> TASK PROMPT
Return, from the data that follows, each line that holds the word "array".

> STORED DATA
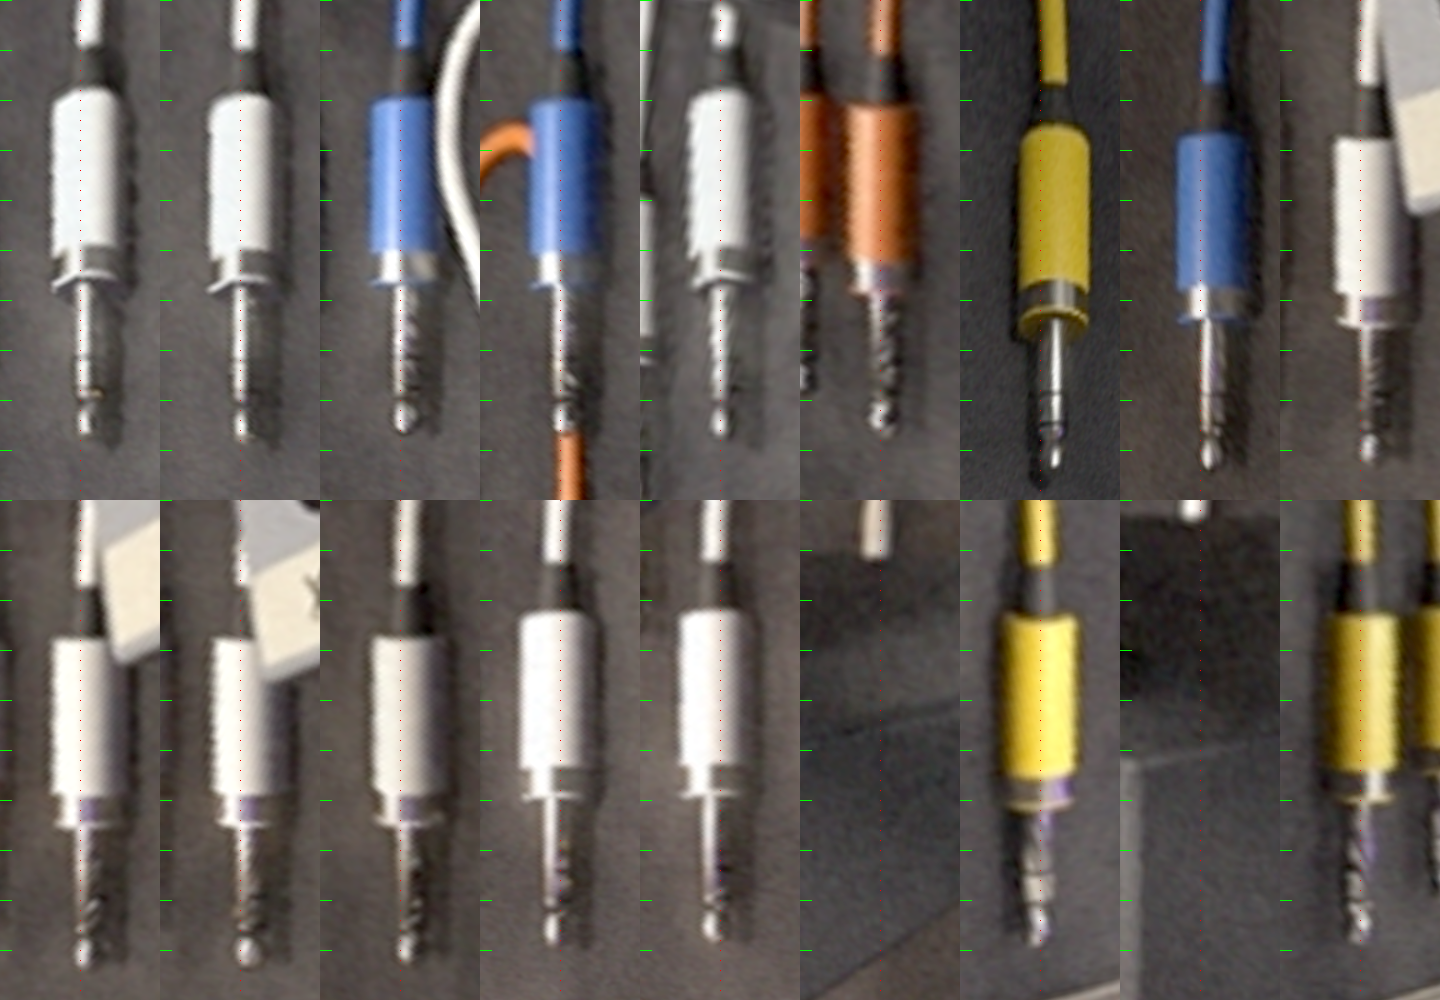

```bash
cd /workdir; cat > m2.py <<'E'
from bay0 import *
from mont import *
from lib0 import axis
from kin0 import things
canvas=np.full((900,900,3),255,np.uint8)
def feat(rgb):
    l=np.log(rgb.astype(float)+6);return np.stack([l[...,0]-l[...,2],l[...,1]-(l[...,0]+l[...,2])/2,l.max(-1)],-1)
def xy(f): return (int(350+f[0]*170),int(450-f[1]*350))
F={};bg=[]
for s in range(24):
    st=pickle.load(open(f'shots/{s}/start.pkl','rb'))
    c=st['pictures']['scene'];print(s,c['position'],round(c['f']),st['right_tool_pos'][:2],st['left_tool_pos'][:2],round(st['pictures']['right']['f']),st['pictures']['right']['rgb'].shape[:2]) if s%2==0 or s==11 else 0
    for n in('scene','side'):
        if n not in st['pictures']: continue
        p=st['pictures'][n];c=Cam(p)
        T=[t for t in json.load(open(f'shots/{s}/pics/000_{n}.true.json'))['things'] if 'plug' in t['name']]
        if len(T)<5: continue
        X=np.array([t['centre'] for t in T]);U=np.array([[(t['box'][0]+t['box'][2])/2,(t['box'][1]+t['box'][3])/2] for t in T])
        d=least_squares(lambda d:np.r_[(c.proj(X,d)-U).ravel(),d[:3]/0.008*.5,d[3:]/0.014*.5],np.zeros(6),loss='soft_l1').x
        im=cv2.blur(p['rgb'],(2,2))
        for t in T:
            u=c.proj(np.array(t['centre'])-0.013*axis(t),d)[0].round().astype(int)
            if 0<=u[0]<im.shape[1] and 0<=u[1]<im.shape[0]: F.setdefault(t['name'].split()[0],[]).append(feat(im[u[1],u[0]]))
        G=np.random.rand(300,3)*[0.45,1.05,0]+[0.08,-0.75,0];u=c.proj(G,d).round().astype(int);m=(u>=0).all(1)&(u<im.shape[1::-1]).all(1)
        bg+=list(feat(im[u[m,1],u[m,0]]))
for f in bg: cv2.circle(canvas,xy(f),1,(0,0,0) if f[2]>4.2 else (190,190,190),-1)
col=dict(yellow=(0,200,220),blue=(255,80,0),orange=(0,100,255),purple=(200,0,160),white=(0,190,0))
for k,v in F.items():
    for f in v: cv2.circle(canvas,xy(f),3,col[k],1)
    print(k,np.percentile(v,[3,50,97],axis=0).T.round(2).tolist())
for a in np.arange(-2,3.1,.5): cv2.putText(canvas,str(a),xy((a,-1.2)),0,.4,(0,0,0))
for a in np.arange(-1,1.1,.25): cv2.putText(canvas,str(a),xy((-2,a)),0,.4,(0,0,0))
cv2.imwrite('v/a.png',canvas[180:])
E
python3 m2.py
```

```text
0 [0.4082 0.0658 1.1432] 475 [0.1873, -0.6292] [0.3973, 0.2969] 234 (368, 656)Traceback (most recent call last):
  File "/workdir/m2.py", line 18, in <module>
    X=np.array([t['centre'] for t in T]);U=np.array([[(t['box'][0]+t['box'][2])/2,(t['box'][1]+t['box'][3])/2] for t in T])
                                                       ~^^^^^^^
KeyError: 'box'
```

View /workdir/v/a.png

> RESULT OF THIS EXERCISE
        X=np.array([t['centre'] for t in T]);U=np.array([[(t['box'][0]+t['box'][2])/2,(t['box'][1]+t['box'][3])/2] for t in T])
            u=c.proj(np.array(t['centre'])-0.013*axis(t),d)[0].round().astype(int)
    X=np.array([t['centre'] for t in T]);U=np.array([[(t['box'][0]+t['box'][2])/2,(t['box'][1]+t['box'][3])/2] for t in T])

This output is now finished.